A 20yo uni student with visual impairment is not a burden!
Santiago Velasquez is a 20-year-old Engineering student, studying at QUT in Brisbane. He was born in Armenia, in the foothills of the Andes, Colombia, where there is a population of around 265,000 people.
Santiago ('Santi' to his friends) was born with Glaucoma , Sclerocornea and Microphthalmia, meaning he has no vision in his left eye and approximately 3 per cent vision in his right eye. His parents knew the resources and opportunities for the visually impaired in Colombia were greatly limited. So in 2009 they migrated to Australia with the hope of becoming citizens and actively contributing to our flourishing multicultural community.
Santi's dedication to his studies and his community soon shone through. He quickly mastered English, was elected school Vice Captain in 2014, and participated in a number of gruelling events for charity, including completing the Kokoda Challenge in both 2013 and 2014 (48km and 96km respectively), and completing the 55km Oxfam Trail Walker.
Santi's academic prowess has seen him become one of Queensland's brightest young minds. In 2013, 2014, and 2015 he participated in the Optiminds Creative Sustainabilty Challenge (Science and Engineering Division) at regional, state, and national level. He was also selected to participate in the Google and Griffith Robotics Competition, where his team of five built an autonomous robot named 'Bob'.

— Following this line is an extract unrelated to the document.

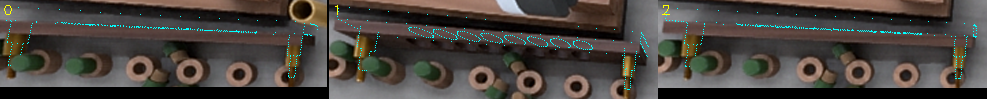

A recent GoFundMe campaign helped Santi raise the funds necessary to begin attending university as a permanent resident and international student. His intention was that as soon as his family's application for citizenwhip was approved, the money that remained from donations would be donated to organisations such as Guide Dogs Australia and Vision Australia. On approval of citizenship, Santi was happy to incur all costs associated with his studies.
Application for permanent residency
Since June 2011, Santi's family has been going through the application process for permanent residency. In 2012 their application process came to an abrupt halt when Santiago was informed he did not meet the relevant health criteria - the Government cited the 'burden to society' and cost to the community (of approximately $490,000) as a reason to deny their application. His family was distraught, and immediately applied to the Department of Immigration to waive the relevant criteria and allow the family to continue the process for permanent residency.
In 2013 Santi was allowed to continue the process, but despite contacting the Department he did not hear from them again until the end of 2014.
In 2015 Santi's father, Cesar, was contacted again and told he had provided misleading or false information in the application process. Following a review by the Immigration Review Tribunal, it was found the information the family had provided was actually accurate. Again, the family were allowed to continue their application process.
In January 2016 the family was requested, again, to supply a medical report to the Department. Once again, the Department cited Santi's medical condition to be beyond the requirements of the community. The Department stated this time that Santi was going cost the Australian taxpayer almost $1.7 million, despite previously saying the cost would only amount to $490,000.
The Department has now given the entire family until 5 May to once again provide reasonable explanation as to why Santi and his family will be of enough value to the Australian community to outweigh whatever cost he may incur over his lifetime. This despite the fact his family has actively contributed to the economy and the community since moving to Australia, and with an Engineering degree, Santi's future potential contributions - economically and socially - would far outweigh any medical costs.
In addition, with permanent residency Santi's father would be able to work again as an engineer, his previous profession in Colombia. Since arriving in Australia seven years ago on a student visa, Santi's father Cesar has been unable to work in his profession. As a result, Cesar and his wife worked as cleaners for a number of years, and most recently Cesar began work as a painter.
We need you to help Santi and his family!
If Santi and his family are forced to return to Colombia, Santi faces the very real prospect of not being able to complete his studies, or have the opportunities afforded to him that visually impaired people enjoy in Australia.
We risk losing one of the brightest young minds in the country, and a family dedicated to contributing their community and the economy.
Tell the Department that Santi's visual impairment is not a burden to our country - that what he is contributing - and will contribute - to our country is far more important!